Introduction: A New Lens on Gene Expression at ASHG 2025
The ASHG 2025 meeting in Turin spotlighted a transformative approach to understanding how genes express themselves in health and disease. Researchers from the University of Chicago and Columbia University presented Torino, a novel computational workflow that decodes transcript structures and expression levels directly from RNA sequencing read coverage, bypassing the limitations of traditional annotation-dependent methods. This breakthrough promises to illuminate the hidden diversity of RNA processing and its links to disease phenotypes.
What Torino Does
Torino tackles a central challenge in transcriptomics: many disease-relevant isoforms remain unannotated yet actively expressed. Conventional RNA-seq analyses rely on existing transcript catalogs, which can overlook novel isoforms generated by alternative splicing, intron retention, and alternative polyadenylation. Torino uses Poisson non-negative matrix factorization with spatial smoothness priors to infer latent transcript structures from read coverage data alone. In doing so, it enables transcriptome-wide discovery of previously unknown, functionally important isoforms and their regulatory patterns.
Key Findings Across the GTEx Resource
Applying Torino to the Genotype-Tissue Expression (GTEx) project, which encompasses 2,128 samples across 19 tissues, yielded striking results. The workflow successfully recovered 18,813 GENCODE isoforms spanning 15,232 protein-coding genes.
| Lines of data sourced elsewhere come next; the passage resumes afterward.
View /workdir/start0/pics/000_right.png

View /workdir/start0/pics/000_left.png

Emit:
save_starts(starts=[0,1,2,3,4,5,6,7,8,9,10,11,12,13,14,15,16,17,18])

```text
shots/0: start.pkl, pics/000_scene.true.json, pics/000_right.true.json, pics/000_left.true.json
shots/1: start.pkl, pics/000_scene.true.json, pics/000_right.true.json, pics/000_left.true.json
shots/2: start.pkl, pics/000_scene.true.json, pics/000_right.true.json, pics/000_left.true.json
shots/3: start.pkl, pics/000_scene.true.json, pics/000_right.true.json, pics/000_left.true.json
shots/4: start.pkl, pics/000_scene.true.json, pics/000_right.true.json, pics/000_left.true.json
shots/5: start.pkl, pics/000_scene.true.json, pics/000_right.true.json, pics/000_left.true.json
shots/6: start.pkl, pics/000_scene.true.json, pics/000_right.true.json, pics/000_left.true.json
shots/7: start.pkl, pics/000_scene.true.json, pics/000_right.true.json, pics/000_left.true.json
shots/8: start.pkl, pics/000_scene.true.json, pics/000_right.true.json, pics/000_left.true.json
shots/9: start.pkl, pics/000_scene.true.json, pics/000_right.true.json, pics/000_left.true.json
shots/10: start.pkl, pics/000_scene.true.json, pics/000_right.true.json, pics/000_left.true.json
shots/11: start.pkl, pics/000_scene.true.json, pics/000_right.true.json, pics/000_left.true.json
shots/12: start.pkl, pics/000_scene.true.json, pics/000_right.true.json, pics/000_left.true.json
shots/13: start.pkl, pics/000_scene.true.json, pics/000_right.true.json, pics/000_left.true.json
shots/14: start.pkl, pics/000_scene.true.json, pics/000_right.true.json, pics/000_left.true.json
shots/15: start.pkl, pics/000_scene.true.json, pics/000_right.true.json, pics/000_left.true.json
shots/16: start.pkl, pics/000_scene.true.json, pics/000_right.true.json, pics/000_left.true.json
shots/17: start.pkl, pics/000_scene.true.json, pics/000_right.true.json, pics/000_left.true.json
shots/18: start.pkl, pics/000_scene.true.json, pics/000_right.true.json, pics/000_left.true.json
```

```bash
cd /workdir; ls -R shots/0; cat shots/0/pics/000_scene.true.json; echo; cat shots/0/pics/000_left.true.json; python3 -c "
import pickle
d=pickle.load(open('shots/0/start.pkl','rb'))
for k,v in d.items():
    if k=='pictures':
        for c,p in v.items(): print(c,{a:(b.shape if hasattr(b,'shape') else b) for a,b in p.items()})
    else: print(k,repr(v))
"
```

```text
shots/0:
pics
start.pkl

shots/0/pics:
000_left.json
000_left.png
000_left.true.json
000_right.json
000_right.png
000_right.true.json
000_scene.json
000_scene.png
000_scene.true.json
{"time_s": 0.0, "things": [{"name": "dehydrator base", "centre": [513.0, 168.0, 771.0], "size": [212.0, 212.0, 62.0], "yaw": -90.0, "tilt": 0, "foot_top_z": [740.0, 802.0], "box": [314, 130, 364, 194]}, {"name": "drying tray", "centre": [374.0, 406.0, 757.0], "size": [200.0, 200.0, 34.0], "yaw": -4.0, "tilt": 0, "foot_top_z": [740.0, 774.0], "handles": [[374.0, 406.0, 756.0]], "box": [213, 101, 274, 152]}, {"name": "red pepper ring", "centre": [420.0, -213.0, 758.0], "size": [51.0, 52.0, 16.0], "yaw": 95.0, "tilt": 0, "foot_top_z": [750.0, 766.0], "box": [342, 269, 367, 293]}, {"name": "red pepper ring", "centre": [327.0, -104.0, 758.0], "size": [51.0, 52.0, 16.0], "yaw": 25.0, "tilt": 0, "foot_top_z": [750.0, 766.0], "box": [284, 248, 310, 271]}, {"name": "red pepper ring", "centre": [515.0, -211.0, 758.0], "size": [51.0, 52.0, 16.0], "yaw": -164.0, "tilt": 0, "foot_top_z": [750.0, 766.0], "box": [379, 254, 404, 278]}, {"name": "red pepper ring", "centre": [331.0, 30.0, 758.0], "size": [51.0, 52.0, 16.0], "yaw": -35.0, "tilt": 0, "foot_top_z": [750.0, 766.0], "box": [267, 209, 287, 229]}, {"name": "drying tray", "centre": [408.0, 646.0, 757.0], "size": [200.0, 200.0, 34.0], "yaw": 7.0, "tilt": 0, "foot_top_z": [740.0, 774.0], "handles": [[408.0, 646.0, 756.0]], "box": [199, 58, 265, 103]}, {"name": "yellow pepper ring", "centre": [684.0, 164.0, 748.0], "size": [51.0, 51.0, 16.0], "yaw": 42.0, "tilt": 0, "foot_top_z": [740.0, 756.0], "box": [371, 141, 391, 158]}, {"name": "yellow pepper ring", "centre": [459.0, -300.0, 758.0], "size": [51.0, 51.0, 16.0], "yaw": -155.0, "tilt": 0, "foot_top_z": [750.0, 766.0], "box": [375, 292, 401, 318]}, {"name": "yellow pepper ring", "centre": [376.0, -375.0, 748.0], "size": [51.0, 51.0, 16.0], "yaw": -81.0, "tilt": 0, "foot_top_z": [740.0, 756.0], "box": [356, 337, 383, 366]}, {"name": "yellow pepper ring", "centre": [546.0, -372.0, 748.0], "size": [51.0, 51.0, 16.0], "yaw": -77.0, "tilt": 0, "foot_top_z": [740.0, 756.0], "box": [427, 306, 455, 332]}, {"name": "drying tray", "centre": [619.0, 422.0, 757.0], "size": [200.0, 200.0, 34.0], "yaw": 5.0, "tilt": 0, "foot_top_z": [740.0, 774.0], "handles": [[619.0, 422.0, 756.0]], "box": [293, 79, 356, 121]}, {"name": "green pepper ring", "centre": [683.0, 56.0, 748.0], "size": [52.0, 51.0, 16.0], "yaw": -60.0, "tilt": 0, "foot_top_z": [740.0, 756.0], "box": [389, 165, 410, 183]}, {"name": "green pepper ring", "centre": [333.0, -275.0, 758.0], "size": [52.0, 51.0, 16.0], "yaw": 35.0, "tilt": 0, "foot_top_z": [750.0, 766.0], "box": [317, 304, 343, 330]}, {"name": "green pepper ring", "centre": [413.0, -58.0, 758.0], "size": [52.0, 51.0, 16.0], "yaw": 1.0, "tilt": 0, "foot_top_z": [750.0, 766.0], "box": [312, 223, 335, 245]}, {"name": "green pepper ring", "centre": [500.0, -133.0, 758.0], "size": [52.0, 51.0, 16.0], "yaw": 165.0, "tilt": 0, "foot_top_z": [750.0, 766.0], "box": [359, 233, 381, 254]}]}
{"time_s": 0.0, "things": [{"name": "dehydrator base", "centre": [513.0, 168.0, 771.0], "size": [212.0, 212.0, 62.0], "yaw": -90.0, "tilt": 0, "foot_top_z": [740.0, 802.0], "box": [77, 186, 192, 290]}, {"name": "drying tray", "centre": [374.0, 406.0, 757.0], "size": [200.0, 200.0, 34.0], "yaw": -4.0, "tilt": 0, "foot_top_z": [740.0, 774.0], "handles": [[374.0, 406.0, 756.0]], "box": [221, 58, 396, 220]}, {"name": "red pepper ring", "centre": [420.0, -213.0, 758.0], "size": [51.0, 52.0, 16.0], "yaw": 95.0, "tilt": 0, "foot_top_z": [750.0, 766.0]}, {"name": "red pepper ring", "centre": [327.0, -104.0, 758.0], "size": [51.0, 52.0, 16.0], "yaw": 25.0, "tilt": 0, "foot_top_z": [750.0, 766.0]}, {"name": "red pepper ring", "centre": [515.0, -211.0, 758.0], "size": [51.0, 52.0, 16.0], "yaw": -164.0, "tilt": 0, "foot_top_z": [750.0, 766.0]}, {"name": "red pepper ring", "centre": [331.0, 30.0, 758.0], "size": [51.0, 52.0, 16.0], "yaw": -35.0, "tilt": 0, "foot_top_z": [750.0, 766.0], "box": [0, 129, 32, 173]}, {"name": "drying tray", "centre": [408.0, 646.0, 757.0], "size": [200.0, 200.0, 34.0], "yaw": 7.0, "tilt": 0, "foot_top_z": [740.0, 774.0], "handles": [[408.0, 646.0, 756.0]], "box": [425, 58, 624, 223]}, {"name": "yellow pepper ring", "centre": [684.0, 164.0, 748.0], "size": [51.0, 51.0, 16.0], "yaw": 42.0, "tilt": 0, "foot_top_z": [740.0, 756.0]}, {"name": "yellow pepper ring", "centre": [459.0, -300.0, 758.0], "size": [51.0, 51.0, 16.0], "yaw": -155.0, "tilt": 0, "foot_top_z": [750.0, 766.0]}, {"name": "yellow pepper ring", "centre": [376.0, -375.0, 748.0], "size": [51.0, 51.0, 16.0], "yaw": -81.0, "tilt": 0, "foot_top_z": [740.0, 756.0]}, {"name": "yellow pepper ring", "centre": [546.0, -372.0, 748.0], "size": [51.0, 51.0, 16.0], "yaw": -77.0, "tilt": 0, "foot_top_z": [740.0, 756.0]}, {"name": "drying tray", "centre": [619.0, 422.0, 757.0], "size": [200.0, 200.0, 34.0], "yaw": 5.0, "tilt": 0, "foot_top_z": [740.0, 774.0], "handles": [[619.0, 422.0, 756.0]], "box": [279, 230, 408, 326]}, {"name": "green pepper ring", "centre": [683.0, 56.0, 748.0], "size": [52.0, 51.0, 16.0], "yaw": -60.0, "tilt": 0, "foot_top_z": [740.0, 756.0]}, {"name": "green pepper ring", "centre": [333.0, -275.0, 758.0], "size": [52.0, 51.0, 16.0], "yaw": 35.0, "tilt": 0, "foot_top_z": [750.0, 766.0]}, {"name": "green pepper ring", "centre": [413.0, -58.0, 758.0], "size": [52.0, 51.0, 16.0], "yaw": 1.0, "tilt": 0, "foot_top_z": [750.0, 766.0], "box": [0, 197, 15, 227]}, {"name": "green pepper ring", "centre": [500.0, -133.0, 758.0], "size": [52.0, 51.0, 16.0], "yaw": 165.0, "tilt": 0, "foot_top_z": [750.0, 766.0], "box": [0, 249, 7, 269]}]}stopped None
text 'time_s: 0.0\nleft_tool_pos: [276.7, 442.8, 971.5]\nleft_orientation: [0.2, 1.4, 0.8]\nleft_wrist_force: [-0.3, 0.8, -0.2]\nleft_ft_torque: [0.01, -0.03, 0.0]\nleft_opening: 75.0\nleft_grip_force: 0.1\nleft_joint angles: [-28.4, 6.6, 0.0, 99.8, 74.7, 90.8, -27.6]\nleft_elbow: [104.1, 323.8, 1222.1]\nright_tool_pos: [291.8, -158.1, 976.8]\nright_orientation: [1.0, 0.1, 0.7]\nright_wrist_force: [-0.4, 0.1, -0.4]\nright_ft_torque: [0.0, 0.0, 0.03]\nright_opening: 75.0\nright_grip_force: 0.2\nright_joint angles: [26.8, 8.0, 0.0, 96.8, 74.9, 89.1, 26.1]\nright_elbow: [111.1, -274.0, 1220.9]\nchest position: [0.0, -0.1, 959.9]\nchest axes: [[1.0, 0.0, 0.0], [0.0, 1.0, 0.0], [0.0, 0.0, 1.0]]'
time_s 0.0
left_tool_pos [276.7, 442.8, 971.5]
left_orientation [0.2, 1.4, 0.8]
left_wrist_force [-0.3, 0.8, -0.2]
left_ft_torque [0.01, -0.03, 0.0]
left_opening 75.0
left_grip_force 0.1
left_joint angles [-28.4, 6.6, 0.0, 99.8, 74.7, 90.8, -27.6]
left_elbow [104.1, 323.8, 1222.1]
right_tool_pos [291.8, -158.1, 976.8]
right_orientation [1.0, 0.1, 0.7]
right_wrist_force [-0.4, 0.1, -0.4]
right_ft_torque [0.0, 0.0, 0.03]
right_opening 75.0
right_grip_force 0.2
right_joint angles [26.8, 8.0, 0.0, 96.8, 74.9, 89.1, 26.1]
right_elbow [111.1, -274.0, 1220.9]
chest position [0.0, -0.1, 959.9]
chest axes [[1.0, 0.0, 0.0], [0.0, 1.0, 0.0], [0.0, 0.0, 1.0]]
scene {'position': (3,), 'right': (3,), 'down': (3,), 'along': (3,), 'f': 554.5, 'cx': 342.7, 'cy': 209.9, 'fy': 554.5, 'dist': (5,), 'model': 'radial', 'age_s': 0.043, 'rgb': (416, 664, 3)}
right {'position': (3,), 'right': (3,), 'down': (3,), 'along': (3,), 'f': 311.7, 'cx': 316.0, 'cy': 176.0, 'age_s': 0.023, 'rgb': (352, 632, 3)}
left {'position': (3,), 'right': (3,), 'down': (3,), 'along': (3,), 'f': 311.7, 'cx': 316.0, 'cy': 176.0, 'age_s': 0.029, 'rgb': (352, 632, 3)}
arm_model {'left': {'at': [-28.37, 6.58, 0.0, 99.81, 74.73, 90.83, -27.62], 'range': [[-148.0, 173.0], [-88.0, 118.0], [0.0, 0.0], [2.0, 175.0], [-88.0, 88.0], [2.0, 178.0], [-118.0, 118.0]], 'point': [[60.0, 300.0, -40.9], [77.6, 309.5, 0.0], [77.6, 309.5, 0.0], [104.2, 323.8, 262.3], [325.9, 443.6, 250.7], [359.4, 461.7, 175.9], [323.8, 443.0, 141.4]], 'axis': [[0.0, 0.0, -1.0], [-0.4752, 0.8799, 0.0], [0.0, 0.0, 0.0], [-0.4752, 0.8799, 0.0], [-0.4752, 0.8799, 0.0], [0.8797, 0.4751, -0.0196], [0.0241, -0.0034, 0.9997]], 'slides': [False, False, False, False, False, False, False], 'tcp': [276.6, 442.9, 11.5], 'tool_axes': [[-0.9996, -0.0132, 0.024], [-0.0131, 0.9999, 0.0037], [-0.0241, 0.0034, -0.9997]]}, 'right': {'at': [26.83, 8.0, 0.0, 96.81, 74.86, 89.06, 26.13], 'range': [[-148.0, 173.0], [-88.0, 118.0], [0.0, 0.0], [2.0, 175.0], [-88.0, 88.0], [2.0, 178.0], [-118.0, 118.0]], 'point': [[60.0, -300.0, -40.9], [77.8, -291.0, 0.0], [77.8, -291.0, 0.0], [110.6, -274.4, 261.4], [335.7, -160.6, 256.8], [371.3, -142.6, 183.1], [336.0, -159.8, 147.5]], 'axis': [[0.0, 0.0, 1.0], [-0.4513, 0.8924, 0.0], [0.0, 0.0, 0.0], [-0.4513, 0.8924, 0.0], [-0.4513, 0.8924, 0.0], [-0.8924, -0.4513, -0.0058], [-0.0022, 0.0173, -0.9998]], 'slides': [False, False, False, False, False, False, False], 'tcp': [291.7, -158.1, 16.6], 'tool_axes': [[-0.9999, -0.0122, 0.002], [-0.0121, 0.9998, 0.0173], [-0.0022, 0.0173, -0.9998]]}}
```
More importantly, it unveiled extensive unannotated diversity, including:
– Over 10,000 novel cassette exon events
– More than 53,000 novel intron retention events
– About 8,013 alternative polyadenylation (APA) events
Many of these events display tissue specificity, suggesting they play meaningful roles in defining cell identity and function. The discovery of such widespread unannotated isoforms reframes how we understand gene regulation in different biological contexts.
Genetic Control of RNA Processing (isoQTLs)
By leveraging Torino-inferred isoform abundances, the study identified a median of 2,829 isoform QTLs (isoQTLs) per tissue, underscoring pervasive genetic influence over RNA processing. Colocalization analyses linked 815 disease-associated variants with isoQTLs across multiple GWAS traits, pointing to unannotated splicing events as potential hidden drivers of disease risk. This connection between genetic variation, RNA processing, and disease opens new avenues for understanding complex genetic architectures beyond traditional gene-level analyses.
Implications for Disease Research
Incorporating unannotated isoforms into genetic and functional analyses has multiple implications:
– It reframes disease models by highlighting RNA processing variants as potential causal factors.
– It improves the interpretation of GWAS signals by mapping them to specific, alternatively processed transcript isoforms.
– It provides a richer landscape for exploring tissue-specific pathophysiology, which is crucial for diseases with strong neurobiological or systemic components.
Insights from Brain Data and Alzheimer’s Disease
When Torino was applied to 1,193 brain samples from the Alzheimer’s Disease Functional Genomics Consortium, a global increase in intron retention emerged as associated with Alzheimer’s disease (AD) diagnosis and Braak stage, a measure of neurofibrillary tangle pathology. Notably, splicing abnormalities were observed in AD risk genes PTK2B and APBB3, suggesting that RNA processing defects may contribute to disease progression and could serve as potential biomarkers or therapeutic targets.
Future Directions and Impact
Torino demonstrates the feasibility of decoding the regulatory genome across additional tissues, species, and complex diseases. As researchers integrate Torino with broader datasets, we can expect a deeper understanding of how transcript isoform diversity shapes cellular identity and disease mechanisms. The approach also holds promise for refining precision medicine, by identifying disease-relevant isoforms that could serve as diagnostic indicators or treatment targets.
Conclusion: A New Era in Transcriptomics
By directly reading transcript structures from read coverage, Torino bridges RNA processing complexity with genetic architecture and disease. The ASHG 2025 presentation marks a pivotal step toward a more complete map of the human transcriptome, revealing that the disease-relevant RNA landscape includes many unannotated isoforms with tissue-specific roles. As this field advances, Torino’s framework could redefine how we study gene expression, RNA processing, and their collective impact on human health.